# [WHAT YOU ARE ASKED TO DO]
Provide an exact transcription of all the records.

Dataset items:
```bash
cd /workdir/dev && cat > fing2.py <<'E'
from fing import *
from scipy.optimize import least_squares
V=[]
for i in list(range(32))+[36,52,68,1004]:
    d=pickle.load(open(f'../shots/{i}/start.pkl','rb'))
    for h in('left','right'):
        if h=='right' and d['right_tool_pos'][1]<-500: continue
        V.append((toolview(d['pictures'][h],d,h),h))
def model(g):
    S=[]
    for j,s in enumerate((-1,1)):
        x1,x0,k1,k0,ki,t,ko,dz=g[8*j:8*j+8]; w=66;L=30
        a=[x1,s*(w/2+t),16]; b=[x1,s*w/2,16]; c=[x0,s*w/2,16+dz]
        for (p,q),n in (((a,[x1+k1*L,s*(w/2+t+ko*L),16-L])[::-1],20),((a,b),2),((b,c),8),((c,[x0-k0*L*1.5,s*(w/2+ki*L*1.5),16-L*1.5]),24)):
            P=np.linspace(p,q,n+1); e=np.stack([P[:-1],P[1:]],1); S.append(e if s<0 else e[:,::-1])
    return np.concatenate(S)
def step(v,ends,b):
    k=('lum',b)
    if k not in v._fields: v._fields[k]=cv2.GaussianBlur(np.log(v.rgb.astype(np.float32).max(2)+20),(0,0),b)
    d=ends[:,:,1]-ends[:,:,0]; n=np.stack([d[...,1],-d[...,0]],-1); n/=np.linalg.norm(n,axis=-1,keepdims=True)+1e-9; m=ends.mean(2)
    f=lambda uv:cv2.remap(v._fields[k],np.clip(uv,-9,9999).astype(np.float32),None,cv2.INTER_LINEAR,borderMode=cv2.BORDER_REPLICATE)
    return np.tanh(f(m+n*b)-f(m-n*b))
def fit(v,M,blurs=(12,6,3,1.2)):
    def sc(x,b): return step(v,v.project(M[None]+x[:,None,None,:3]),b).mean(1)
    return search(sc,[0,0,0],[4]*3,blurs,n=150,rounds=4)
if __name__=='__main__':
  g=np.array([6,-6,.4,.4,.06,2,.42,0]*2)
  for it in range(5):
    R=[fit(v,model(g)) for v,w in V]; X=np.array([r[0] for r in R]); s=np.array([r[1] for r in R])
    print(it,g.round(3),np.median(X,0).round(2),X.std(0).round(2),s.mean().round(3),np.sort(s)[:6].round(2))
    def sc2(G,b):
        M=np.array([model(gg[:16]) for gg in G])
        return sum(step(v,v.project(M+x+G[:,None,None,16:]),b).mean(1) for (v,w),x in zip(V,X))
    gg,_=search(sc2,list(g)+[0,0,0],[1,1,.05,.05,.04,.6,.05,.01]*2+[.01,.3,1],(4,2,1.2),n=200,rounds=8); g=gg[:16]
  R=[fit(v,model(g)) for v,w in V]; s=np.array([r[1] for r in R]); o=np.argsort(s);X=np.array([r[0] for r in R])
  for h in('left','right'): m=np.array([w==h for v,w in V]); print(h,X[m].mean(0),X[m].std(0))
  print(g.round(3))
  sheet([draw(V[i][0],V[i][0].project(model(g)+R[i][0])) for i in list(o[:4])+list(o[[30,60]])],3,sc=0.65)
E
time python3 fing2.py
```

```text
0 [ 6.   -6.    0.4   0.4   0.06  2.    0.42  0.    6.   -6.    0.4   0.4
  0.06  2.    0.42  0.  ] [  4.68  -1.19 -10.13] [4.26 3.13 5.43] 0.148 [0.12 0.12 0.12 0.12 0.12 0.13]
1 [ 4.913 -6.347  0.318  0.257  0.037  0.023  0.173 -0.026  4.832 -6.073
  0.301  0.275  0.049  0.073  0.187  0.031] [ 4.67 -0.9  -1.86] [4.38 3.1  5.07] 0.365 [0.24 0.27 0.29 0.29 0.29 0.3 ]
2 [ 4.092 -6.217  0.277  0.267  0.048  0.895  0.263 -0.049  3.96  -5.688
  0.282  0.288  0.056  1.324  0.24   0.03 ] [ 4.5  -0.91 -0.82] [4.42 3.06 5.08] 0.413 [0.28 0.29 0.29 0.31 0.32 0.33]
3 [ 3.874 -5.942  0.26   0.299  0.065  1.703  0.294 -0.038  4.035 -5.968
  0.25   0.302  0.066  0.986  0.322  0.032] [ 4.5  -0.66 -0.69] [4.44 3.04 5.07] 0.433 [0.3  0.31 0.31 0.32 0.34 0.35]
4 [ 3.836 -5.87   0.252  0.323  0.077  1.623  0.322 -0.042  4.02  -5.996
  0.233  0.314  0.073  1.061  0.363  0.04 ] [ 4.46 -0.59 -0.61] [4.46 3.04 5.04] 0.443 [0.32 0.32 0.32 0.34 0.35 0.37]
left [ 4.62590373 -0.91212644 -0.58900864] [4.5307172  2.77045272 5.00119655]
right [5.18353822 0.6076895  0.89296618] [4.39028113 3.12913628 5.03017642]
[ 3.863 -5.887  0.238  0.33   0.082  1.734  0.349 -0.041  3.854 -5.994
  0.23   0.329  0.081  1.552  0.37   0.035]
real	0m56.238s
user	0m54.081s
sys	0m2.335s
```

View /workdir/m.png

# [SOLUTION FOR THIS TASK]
```bash
cd /workdir/dev && cat > fing2.py <<'E'
from fing import *
from scipy.optimize import least_squares
V=[]
for i in list(range(32))+[36,52,68,1004]:
    d=pickle.load(open(f'../shots/{i}/start.pkl','rb'))
    for h in('left','right'):
        if h=='right' and d['right_tool_pos'][1]<-500: continue
        V.append((toolview(d['pictures'][h],d,h),h))
def model(g):
    S=[]
    for j,s in enumerate((-1,1)):
        x1,x0,k1,k0,ki,t,ko,dz=g[8*j:8*j+8]; w=66;L=30
        a=[x1,s*(w/2+t),16]; b=[x1,s*w/2,16]; c=[x0,s*w/2,16+dz]
        for (p,q),n in (((a,[x1+k1*L,s*(w/2+t+ko*L),16-L])[::-1],20),((a,b),2),((b,c),8),((c,[x0-k0*L*1.5,s*(w/2+ki*L*1.5),16-L*1.5]),24)):
            P=np.linspace(p,q,n+1); e=np.stack([P[:-1],P[1:]],1); S.append(e if s<0 else e[:,::-1])
    return np.concatenate(S)
def step(v,ends,b):
    k=('lum',b)
    if k not in v._fields: v._fields[k]=cv2.GaussianBlur(np.log(v.rgb.astype(np.float32).max(2)+20),(0,0),b)
    d=ends[:,:,1]-ends[:,:,0]; n=np.stack([d[...,1],-d[...,0]],-1); n/=np.linalg.norm(n,axis=-1,keepdims=True)+1e-9; m=ends.mean(2)
    f=lambda uv:cv2.remap(v._fields[k],np.clip(uv,-9,9999).astype(np.float32),None,cv2.INTER_LINEAR,borderMode=cv2.BORDER_REPLICATE)
    return np.tanh(f(m+n*b)-f(m-n*b))
def fit(v,M,blurs=(12,6,3,1.2)):
    def sc(x,b): return step(v,v.project(M[None]+x[:,None,None,:3]),b).mean(1)
    return search(sc,[0,0,0],[4]*3,blurs,n=150,rounds=4)
if __name__=='__main__':
  g=np.array([6,-6,.4,.4,.06,2,.42,0]*2)
  for it in range(5):
    R=[fit(v,model(g)) for v,w in V]; X=np.array([r[0] for r in R]); s=np.array([r[1] for r in R])
    print(it,g.round(3),np.median(X,0).round(2),X.std(0).round(2),s.mean().round(3),np.sort(s)[:6].round(2))
    def sc2(G,b):
        M=np.array([model(gg[:16]) for gg in G])
        return sum(step(v,v.project(M+x+G[:,None,None,16:]),b).mean(1) for (v,w),x in zip(V,X))
    gg,_=search(sc2,list(g)+[0,0,0],[1,1,.05,.05,.04,.6,.05,.01]*2+[.01,.3,1],(4,2,1.2),n=200,rounds=8); g=gg[:16]
  R=[fit(v,model(g)) for v,w in V]; s=np.array([r[1] for r in R]); o=np.argsort(s);X=np.array([r[0] for r in R])
  for h in('left','right'): m=np.array([w==h for v,w in V]); print(h,X[m].mean(0),X[m].std(0))
  print(g.round(3))
  sheet([draw(V[i][0],V[i][0].project(model(g)+R[i][0])) for i in list(o[:4])+list(o[[30,60]])],3,sc=0.65)
E
time python3 fing2.py
```

```text
0 [ 6.   -6.    0.4   0.4   0.06  2.    0.42  0.    6.   -6.    0.4   0.4
  0.06  2.    0.42  0.  ] [  4.68  -1.19 -10.13] [4.26 3.13 5.43] 0.148 [0.12 0.12 0.12 0.12 0.12 0.13]
1 [ 4.913 -6.347  0.318  0.257  0.037  0.023  0.173 -0.026  4.832 -6.073
  0.301  0.275  0.049  0.073  0.187  0.031] [ 4.67 -0.9  -1.86] [4.38 3.1  5.07] 0.365 [0.24 0.27 0.29 0.29 0.29 0.3 ]
2 [ 4.092 -6.217  0.277  0.267  0.048  0.895  0.263 -0.049  3.96  -5.688
  0.282  0.288  0.056  1.324  0.24   0.03 ] [ 4.5  -0.91 -0.82] [4.42 3.06 5.08] 0.413 [0.28 0.29 0.29 0.31 0.32 0.33]
3 [ 3.874 -5.942  0.26   0.299  0.065  1.703  0.294 -0.038  4.035 -5.968
  0.25   0.302  0.066  0.986  0.322  0.032] [ 4.5  -0.66 -0.69] [4.44 3.04 5.07] 0.433 [0.3  0.31 0.31 0.32 0.34 0.35]
4 [ 3.836 -5.87   0.252  0.323  0.077  1.623  0.322 -0.042  4.02  -5.996
  0.233  0.314  0.073  1.061  0.363  0.04 ] [ 4.46 -0.59 -0.61] [4.46 3.04 5.04] 0.443 [0.32 0.32 0.32 0.34 0.35 0.37]
left [ 4.62590373 -0.91212644 -0.58900864] [4.5307172  2.77045272 5.00119655]
right [5.18353822 0.6076895  0.89296618] [4.39028113 3.12913628 5.03017642]
[ 3.863 -5.887  0.238  0.33   0.082  1.734  0.349 -0.041  3.854 -5.994
  0.23   0.329  0.081  1.552  0.37   0.035]
real	0m56.238s
user	0m54.081s
sys	0m2.335s
```

View /workdir/m.png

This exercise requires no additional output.